Considering the totality of these several observations, it would appear that the degree of soil nitrogen availability does indeed impact the aerial fertilization effect of atmospheric CO2 enrichment on the growth of pine trees by promoting a greater CO2-induced growth enhancement in soils of adequate, as opposed to insufficient, nitrogen content.  As in the case of aspen, however, there is evidence to suggest that at some point the response to increasing soil nitrogen saturates, and that higher N concentrations may sometimes even reduce the forest growth response to elevated CO2.

References
DeLucia, E.H., Hamilton, J.G., Naidu, S.L., Thomas, R.B., Andrews, J.A., Finzi, A., Lavine, M., Matamala, R., Mohan, J.E., Hendrey, G.R. and Schlesinger, W.H.  1999.  Net primary production of a forest ecosystem with experimental CO2 enrichment.  Science 284: 1177-1179.

Entry, J.A., Runion, G.B., Prior, S.A., Mitchell, R.J. and Rogers, H.H.  1998.  Influence of CO2 enrichment and nitrogen fertilization on tissue chemistry and carbon allocation in longleaf pine seedlings.  Plant and Soil 200: 3-11.

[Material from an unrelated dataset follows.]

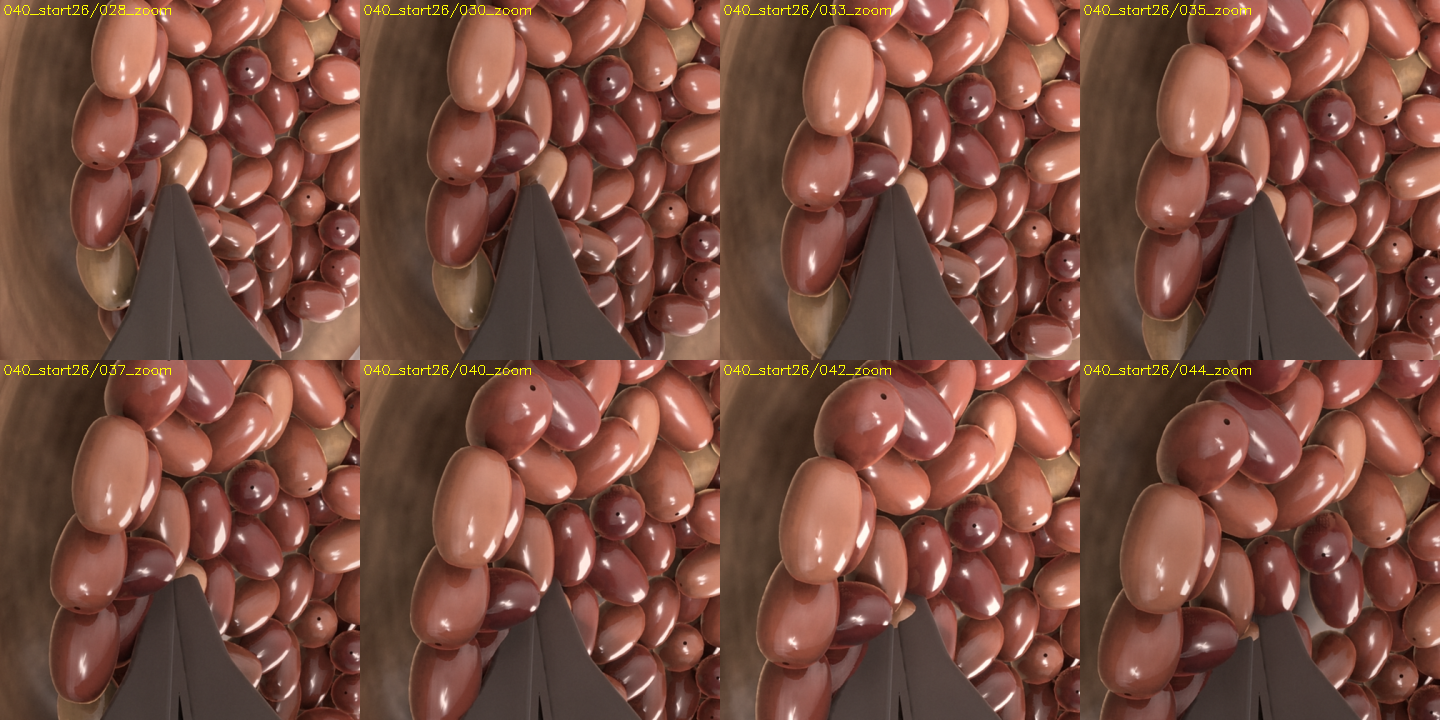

Hamilton, J.G., DeLucia, E.H., George, K., Naidu, S.L., Finzi, A.C. and Schlesinger, W.H.  2002.  Forest carbon balance under elevated CO2.  Oecologia 131: 250-260.

Johnson, D.W., Thomas, R.B., Griffin, K.L., Tissue, D.T., Ball, J.T., Strain, B.R. and Walker, R.F.  1998.  Effects of carbon dioxide and nitrogen on growth and nitrogen uptake in ponderosa and loblolly pine.  Journal of Environmental Quality 27: 414-425.

Runion, G.B., Mitchell, R.J., Green, T.H., Prior, S.A., Rogers, H.H. and Gjerstad, D.H.  1999.  Longleaf pine photosynthetic response to soil resource availability and elevated atmospheric carbon dioxide.  Journal of Environmental Quality 28: 880-887.

Walker, R.F., Geisinger, D.R., Johnson, D.W. and Ball, J.T.  1998.  Atmospheric CO2 enrichment and soil N fertility effects on juvenile ponderosa pine: Growth, ectomycorrhizal development, and xylem water potential.  Forest Ecology and Management 102: 33-44.

Walker, R.F., Johnson, D.W., Geisinger, D.R. and Ball, J.T.  2000.  Growth, nutrition, and water relations of ponderosa pine in a field soil as influenced by long-term exposure to elevated atmospheric CO2.  Forest Ecology and Management 137: 1-11.